Sam Fisher definitivamente não é mais o mesmo soldado comedido de outros tempos. Perseguido pelo governo como um traidor, pela polícia como um fugitivo da cadeia e, finalmente, totalmente desvairado pelo assassinato da filha. Isso tudo certamente traz mudanças em um homem. Foi o que aconteceu.
Um novo jogo para um novo Sam Fisher Há dois anos, quando a Ubisoft mostrou pela primeira vez aquele que seria próxima tacada da série Splinter Cell, a impressão foi mais ou menos unânime: uma ótima tecnologia um tanto mal aproveitada por uma jogabilidade não muito além de prosaica. Bem, as coisas mudaram.
Basicamente, a diametral mudança no "modus operandi" do frio soldado deu lugar a uma caçada ensandecida, desesperada e absolutamente imprudente. E essa mudança tem uma ligação direta com a total reformulação pela qual Splinter Cell: Conviction passou. A Ubisoft simplesmente resolveu reelaborar a série a partir dos rascunhos, reinventando muitas coisas, jogando outras tantas diretamente na lata de lixo.
Os clássicos do "stealth" certamente eram ótimos. Afinal, foi uma revolução na forma de se promover chacinas nos videogames. Mas poderia essa fórmula clássica eventualmente estar um tanto... datada? Pelo menos a Ubisoft entendeu que sim.
E não é muito difícil concordar. Se antigamente atuar sorrateiramente era algo quase forçado por parte do jogo " que necessariamente forçava o jogador a tomar certas atitudes, em uma espécie de ciclo de "tentativa e erro" ", em Conviction os ataques furtivos acompanham o perfil "não-deixe-sobreviventes" do novo-velho Sam Fisher.
Diametralmente oposto do antigo agente que era ensinado a conviver com as suas próprias limitações (já que sempre deveria atacar na escuridão, dificilmente escapando a essa fórmula), o novo Sam Fisher, agora desligado de qualquer agência governamental, traz para a jogabilidade de Conviction toda a tensão que alimenta uma caçada desesperada.

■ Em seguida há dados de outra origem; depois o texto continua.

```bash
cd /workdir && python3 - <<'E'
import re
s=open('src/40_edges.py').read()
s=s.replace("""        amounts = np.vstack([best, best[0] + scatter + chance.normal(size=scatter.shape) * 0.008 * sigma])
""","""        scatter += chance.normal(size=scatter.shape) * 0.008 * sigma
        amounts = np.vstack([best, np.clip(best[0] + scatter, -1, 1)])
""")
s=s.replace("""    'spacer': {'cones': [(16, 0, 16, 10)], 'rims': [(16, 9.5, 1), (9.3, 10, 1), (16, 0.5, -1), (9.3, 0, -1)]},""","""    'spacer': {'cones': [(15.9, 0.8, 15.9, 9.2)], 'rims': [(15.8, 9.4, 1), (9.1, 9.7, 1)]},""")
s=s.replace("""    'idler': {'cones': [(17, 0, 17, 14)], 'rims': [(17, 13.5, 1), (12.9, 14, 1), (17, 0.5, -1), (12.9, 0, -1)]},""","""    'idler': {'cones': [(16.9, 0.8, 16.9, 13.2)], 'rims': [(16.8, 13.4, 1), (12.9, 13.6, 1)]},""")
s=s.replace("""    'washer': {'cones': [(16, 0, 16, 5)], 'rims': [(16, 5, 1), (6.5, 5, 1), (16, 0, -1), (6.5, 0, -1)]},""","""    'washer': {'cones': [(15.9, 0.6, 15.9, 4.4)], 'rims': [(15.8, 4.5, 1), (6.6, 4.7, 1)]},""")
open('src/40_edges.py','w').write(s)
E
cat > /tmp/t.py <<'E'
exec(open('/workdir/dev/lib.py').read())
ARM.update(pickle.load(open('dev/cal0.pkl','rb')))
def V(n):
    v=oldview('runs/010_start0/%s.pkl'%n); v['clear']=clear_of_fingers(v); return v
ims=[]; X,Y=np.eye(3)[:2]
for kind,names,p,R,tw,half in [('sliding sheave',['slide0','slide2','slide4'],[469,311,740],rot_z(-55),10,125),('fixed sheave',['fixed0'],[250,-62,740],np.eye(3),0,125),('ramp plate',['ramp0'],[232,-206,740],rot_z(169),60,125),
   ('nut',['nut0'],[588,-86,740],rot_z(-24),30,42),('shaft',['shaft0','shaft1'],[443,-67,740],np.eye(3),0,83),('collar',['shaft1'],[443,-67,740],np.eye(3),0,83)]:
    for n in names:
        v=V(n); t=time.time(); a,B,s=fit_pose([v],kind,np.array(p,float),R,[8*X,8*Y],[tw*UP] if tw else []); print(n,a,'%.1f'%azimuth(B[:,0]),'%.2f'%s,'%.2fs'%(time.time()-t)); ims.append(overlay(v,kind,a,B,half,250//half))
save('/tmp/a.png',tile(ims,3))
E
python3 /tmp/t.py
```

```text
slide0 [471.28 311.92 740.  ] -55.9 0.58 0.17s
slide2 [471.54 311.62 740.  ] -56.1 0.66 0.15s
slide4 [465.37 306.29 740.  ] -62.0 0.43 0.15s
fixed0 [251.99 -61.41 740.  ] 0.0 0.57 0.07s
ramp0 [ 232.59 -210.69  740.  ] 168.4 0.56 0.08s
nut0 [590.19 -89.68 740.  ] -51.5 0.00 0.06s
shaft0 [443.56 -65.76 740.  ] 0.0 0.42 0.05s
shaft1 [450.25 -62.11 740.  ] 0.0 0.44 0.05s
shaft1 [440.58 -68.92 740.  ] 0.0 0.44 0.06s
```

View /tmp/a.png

Em outras palavras, a Ubisoft resolveu simplesmente reinventar o "stealth". Agora Sam é nitidamente superior aos seus inimigos, uma espécie de caçador disposto a tudo. Ele ainda utiliza a escuridão como uma aliada, é claro. Entretanto, sem prévio aviso, emerge e ataca a sua presa com velocidade e ferocidade com certeza sem precedentes.
Para falar em termos de mecânicas de jogo, um dos responsáveis por essa mudança de postura do anti-herói é o novo sistema "Mark and Execute" (Marque e Execute). Agora, em vez de simplesmente acabar com algum inimigo furtivamente e sair correndo para a escuridão mais próxima (algo até meio patético, convenhamos), você vai delegar uma série de movimentos para o agente, deixando que a I.A. (inteligência artificial) do jogo faça o resto.
Isso deve funcionar em um esquema mais ou menos parecido com aquele encontrado em Fallout 3. Você marca vários alvos em potencial no cenário, e em seguida Sam executa a coisa toda em uma sequência nada menos que cinematográfica.
Funciona assim: sempre que você mirar em um determinado alvo, uma marca vai aparecer. Essa marca pode ser vermelha ou branca. Vermelha significa que ele é um homem morto. Já a branca indica que algum obstáculo pode dificultar as coisas. O disparo ficará então em uma espécie de "stand by"; assim que possível, o alvo será eliminado.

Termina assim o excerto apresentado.